「ううっ、ひっぐ…ふええ…」
「はいはいよしよし。お前の気持ちはじゅーぶんわかった。だからもう泣くな」
ぽろりぽろり、という可愛く切ない表現が似合わないくらい、また俺の膝の上でぐしぐしと汚らしく泣くなまえ。
理由は本人に言われる前から大体予想はついていた。彼氏にフラれたらしい。理由は他に好きな奴が出来たとのこと。
コイツは毎回なんかあると俺のところに来て泣く。コイツ曰わく、俺の前以外では泣きたくないらしい。なんだよそれ。
なまえの彼氏(もう元彼か)は俺も見たことがあるが、はっきり言って俺のが断然いい男だと思う。結構女にルーズでチャラついてたしな。
まあそんなやつでも、コイツは本気で好きだったらしい。
俺から言わせれば、こうなることは端っから分かってたことで。
でも、“だから言っただろ”なんて、傷心してるコイツにズバッと言えるほど、俺は思い遣りのないやつでもない。
「オラ、いい加減泣きやめ。俺がいんだろ」
わしゃっ、と乱暴にならないようになまえの髪を撫でれば、それに涙腺が緩んだのかまた嗚咽。
キリねぇな、と思いつつも、好きなだけ泣けという意味を込めてなまえの顔を自分の肩へ埋めた。
じわり、と染みてくる水分に、小さな溜め息が漏れる。俺を好きになりゃ、こんな想いはさせねぇのによ。

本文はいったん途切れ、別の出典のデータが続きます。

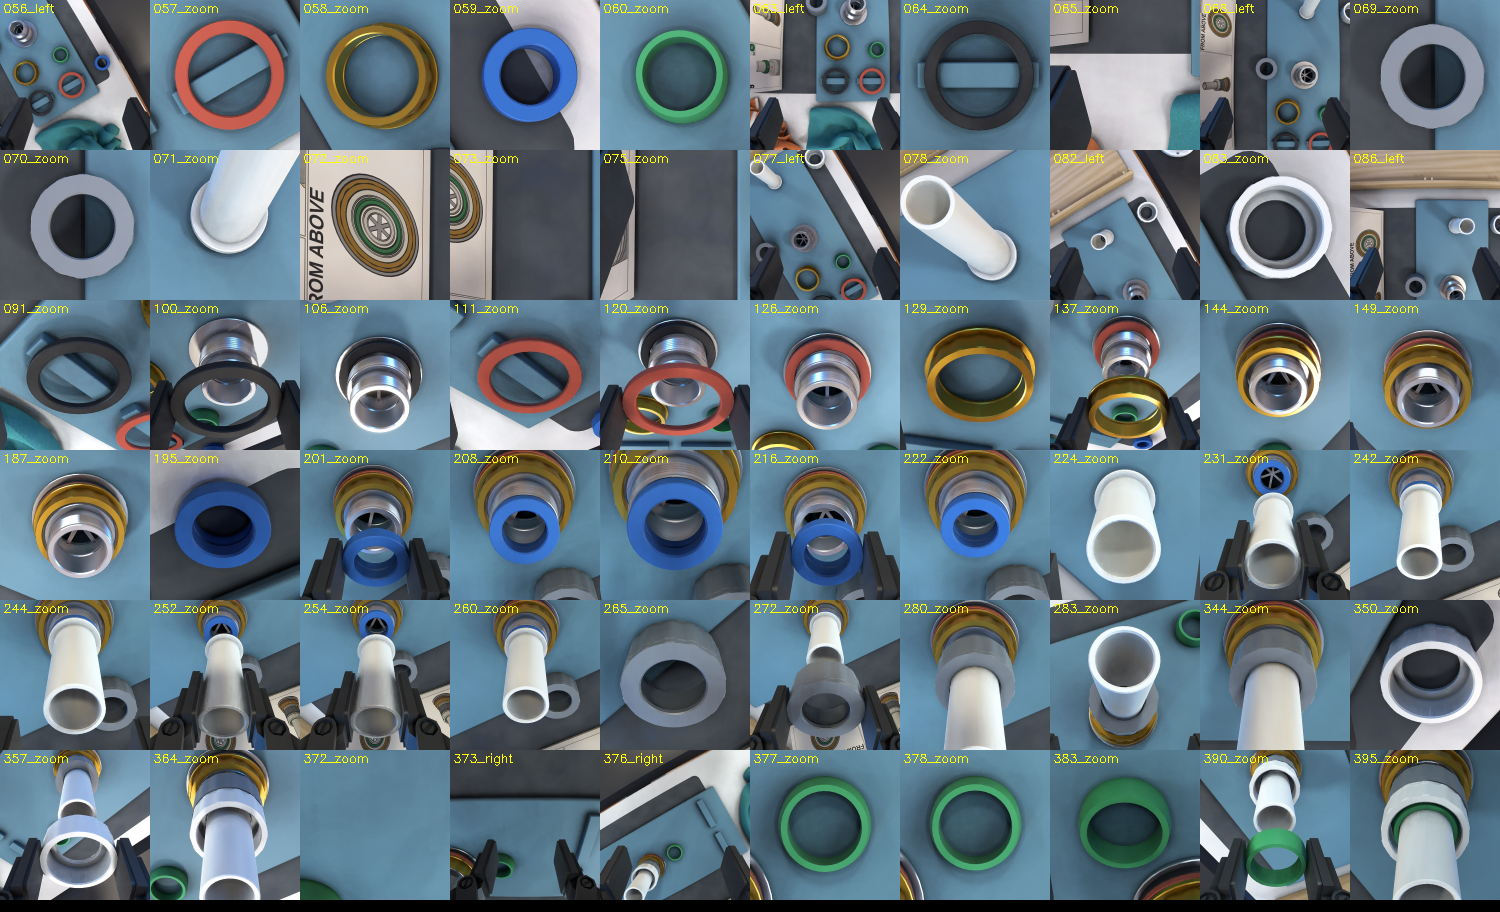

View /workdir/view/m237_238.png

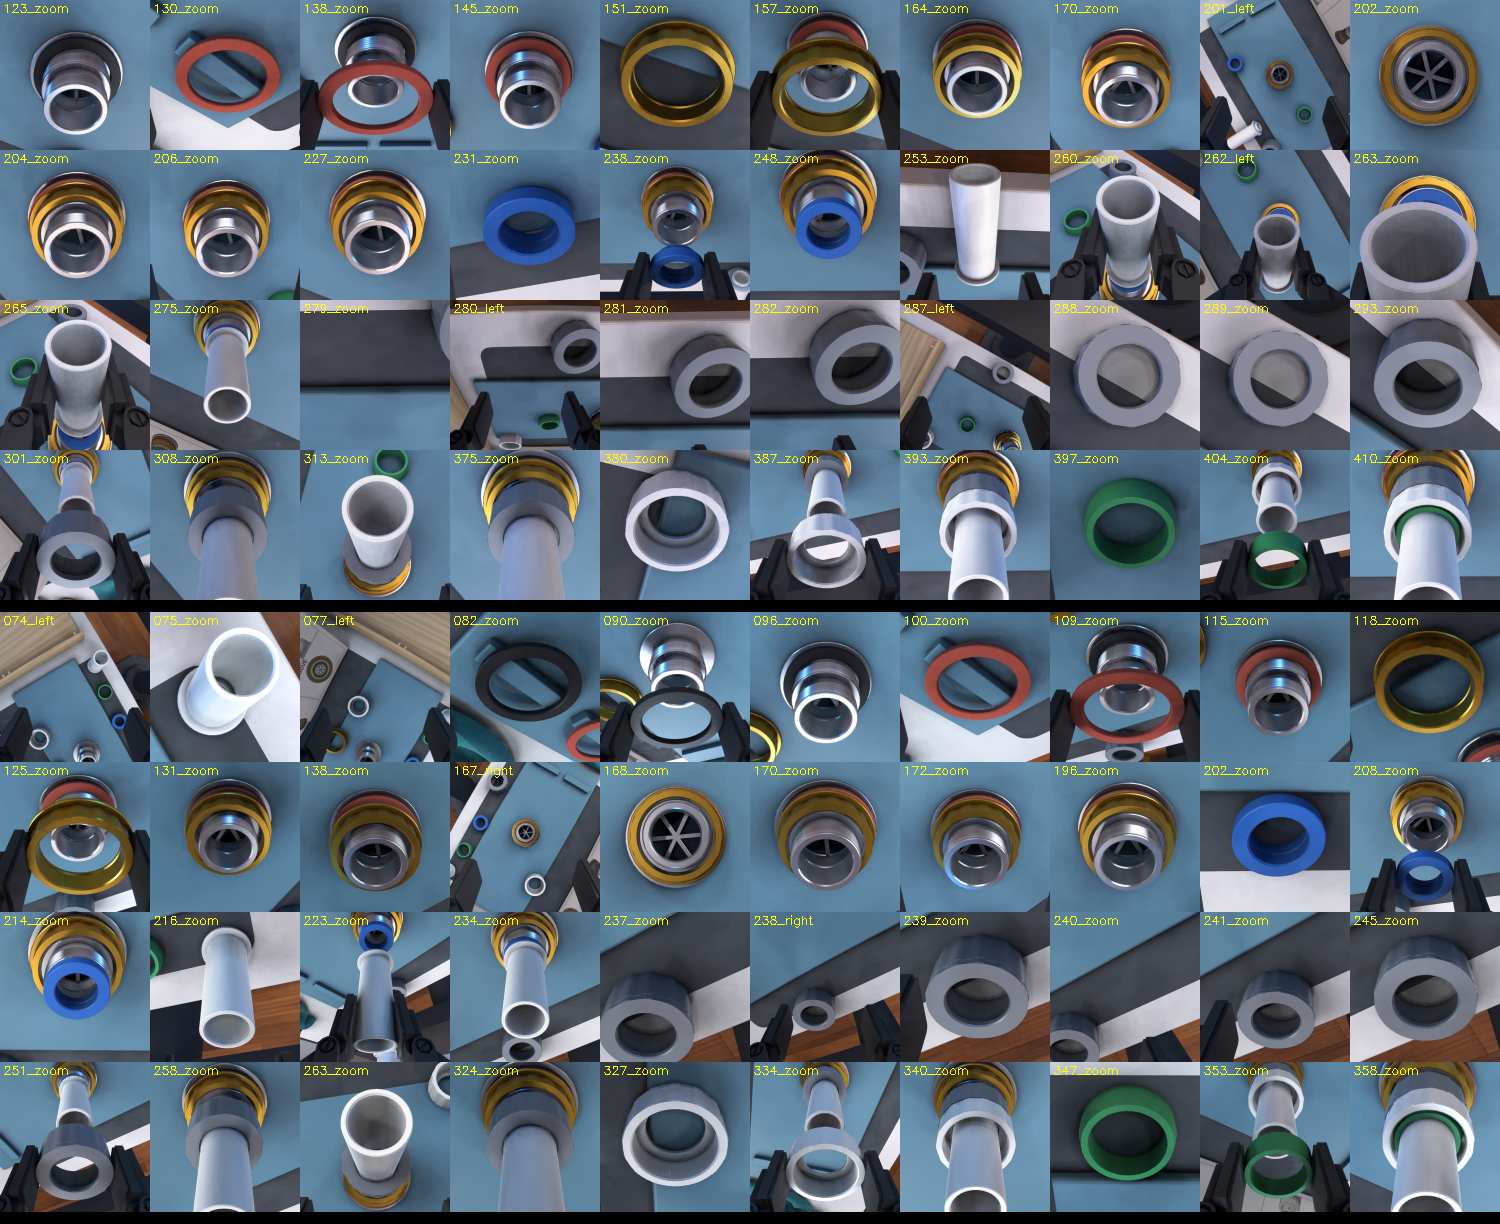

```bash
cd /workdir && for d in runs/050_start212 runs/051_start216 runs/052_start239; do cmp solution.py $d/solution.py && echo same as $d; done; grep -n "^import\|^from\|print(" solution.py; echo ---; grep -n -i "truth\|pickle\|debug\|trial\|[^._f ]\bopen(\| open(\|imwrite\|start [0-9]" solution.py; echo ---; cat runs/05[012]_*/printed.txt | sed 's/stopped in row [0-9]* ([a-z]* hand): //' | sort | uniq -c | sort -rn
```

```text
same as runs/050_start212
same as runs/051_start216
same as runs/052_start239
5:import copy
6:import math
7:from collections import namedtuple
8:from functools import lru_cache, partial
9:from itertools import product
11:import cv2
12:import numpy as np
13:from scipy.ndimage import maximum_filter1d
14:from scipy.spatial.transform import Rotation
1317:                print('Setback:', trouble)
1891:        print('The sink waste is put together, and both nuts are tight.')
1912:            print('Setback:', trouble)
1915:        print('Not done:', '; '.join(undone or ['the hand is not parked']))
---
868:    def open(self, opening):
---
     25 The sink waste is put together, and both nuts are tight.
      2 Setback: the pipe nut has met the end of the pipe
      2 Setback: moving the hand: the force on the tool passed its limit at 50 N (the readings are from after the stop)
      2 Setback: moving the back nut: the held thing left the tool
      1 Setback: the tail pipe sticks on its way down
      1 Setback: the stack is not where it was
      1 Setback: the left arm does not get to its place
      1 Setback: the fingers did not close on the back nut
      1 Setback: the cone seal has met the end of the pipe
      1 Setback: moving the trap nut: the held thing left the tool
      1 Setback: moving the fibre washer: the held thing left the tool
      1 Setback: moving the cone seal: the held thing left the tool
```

今まで我慢してきたこの気持ち。伝えなくてもいいと思ってた。この距離も意外と気に入ってたからな。
それに、コイツが笑ってくれてりゃ相手が俺じゃなくても良かった。だが、こうも泣かれてしまってはそうは思えない。
今までコイツと付き合った、いろんな男を見てきた。だが、結果、コイツを泣かせる奴しかいなかった。
…もうそろそろ、いいだろ。ずっと仕舞い込んできたこの気持ち、コイツに伝えても。ここまで待っても、コイツを笑顔に出来る奴はいなかったんだからな。今度からは俺が笑わせてやるよ。
泣くところにプラスしとけ。笑うところも神崎一のところだってな。